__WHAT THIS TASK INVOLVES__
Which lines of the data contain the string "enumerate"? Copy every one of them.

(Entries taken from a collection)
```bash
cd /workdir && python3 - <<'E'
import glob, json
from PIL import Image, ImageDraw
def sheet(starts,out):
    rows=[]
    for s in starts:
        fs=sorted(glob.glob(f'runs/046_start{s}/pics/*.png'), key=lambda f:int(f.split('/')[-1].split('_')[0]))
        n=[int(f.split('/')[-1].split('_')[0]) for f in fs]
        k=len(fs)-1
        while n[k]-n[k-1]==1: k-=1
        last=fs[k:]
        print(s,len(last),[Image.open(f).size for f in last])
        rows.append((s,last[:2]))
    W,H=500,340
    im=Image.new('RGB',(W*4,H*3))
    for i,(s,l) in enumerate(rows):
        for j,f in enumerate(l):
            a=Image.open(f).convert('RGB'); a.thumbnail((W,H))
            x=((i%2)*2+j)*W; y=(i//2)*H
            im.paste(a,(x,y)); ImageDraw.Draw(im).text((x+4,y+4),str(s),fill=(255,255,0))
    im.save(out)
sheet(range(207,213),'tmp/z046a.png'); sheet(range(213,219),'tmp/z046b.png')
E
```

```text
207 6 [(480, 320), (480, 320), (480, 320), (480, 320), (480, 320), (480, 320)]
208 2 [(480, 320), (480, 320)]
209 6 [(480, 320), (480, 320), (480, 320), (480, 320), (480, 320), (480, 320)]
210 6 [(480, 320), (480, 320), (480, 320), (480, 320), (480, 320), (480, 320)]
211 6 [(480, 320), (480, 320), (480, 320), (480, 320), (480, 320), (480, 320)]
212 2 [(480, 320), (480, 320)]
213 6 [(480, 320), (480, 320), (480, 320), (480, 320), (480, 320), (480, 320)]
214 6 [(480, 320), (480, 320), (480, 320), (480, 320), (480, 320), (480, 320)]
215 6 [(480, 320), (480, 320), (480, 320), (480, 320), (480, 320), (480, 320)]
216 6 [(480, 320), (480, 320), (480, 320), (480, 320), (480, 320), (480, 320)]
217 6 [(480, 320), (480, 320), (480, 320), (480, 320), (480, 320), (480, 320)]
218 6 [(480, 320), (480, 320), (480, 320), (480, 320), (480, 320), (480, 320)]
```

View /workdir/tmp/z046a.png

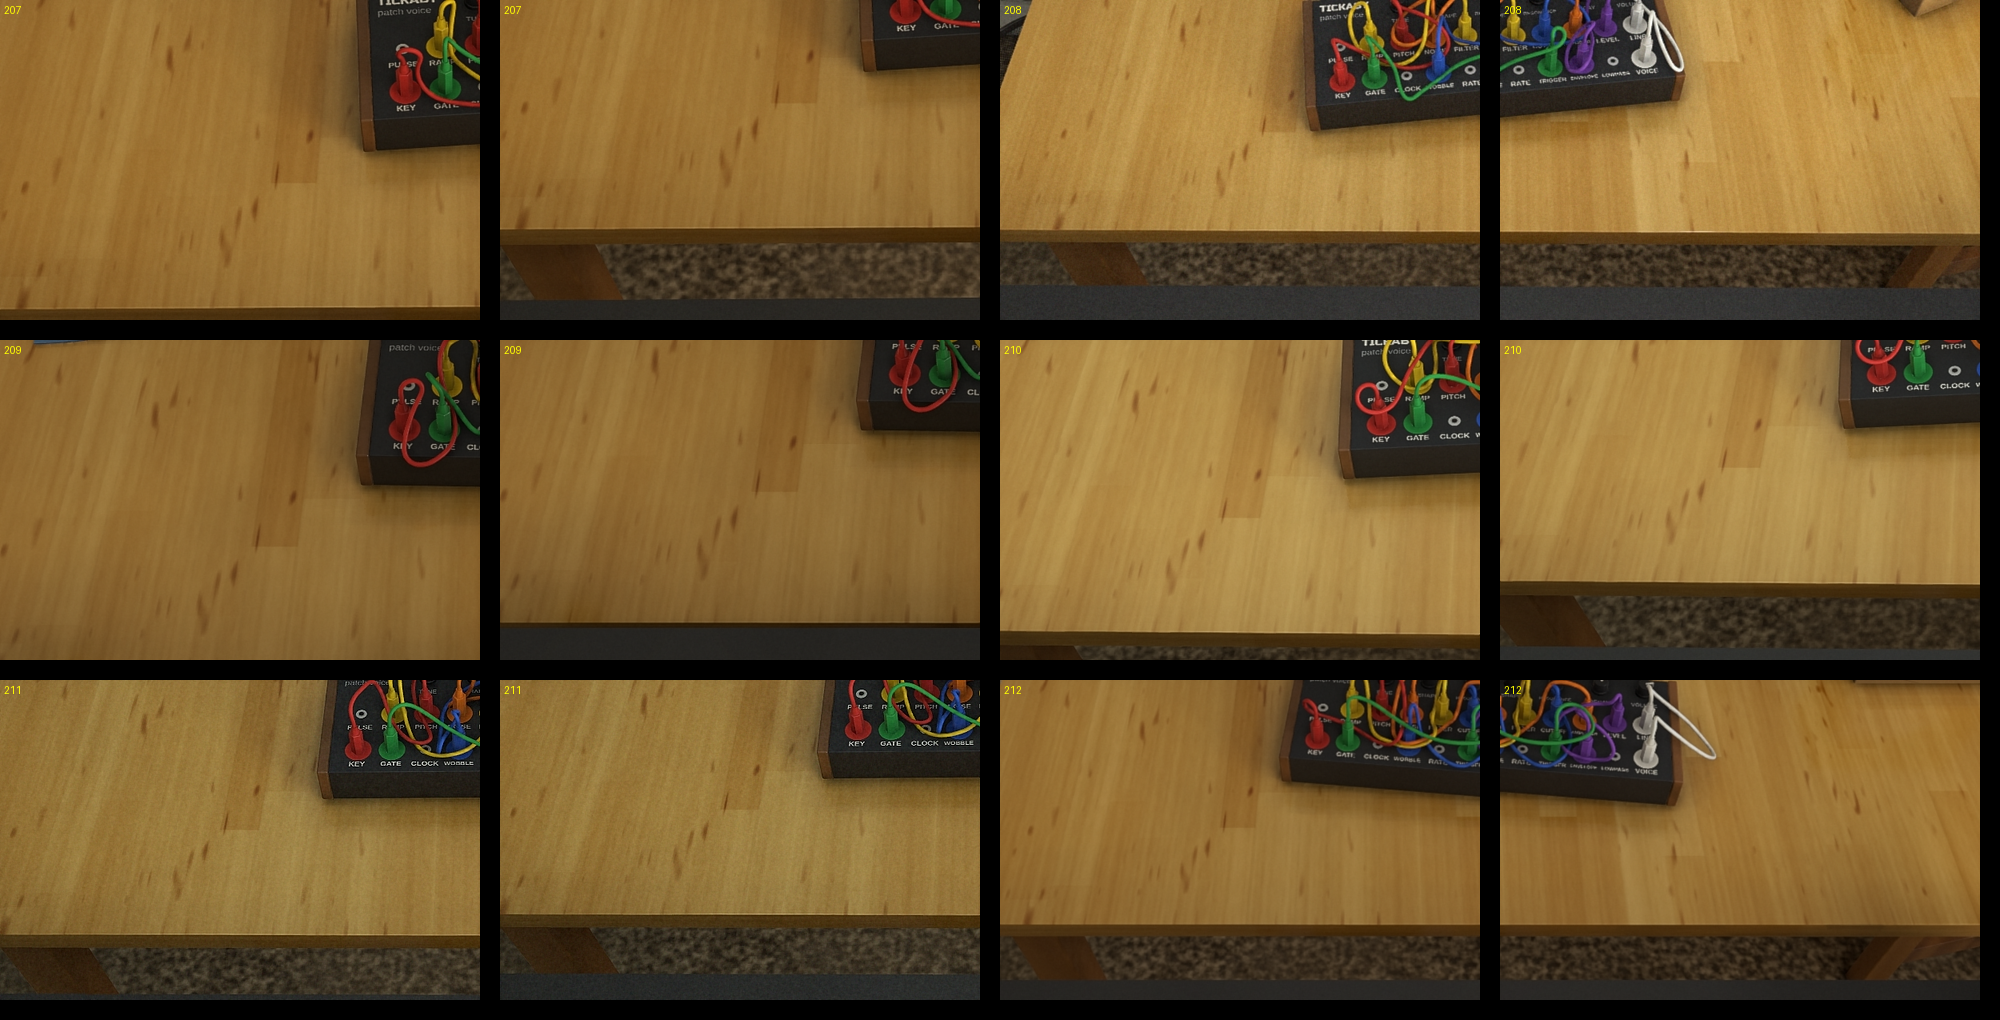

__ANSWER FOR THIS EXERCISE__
    for i,(s,l) in enumerate(rows):
        for j,f in enumerate(l):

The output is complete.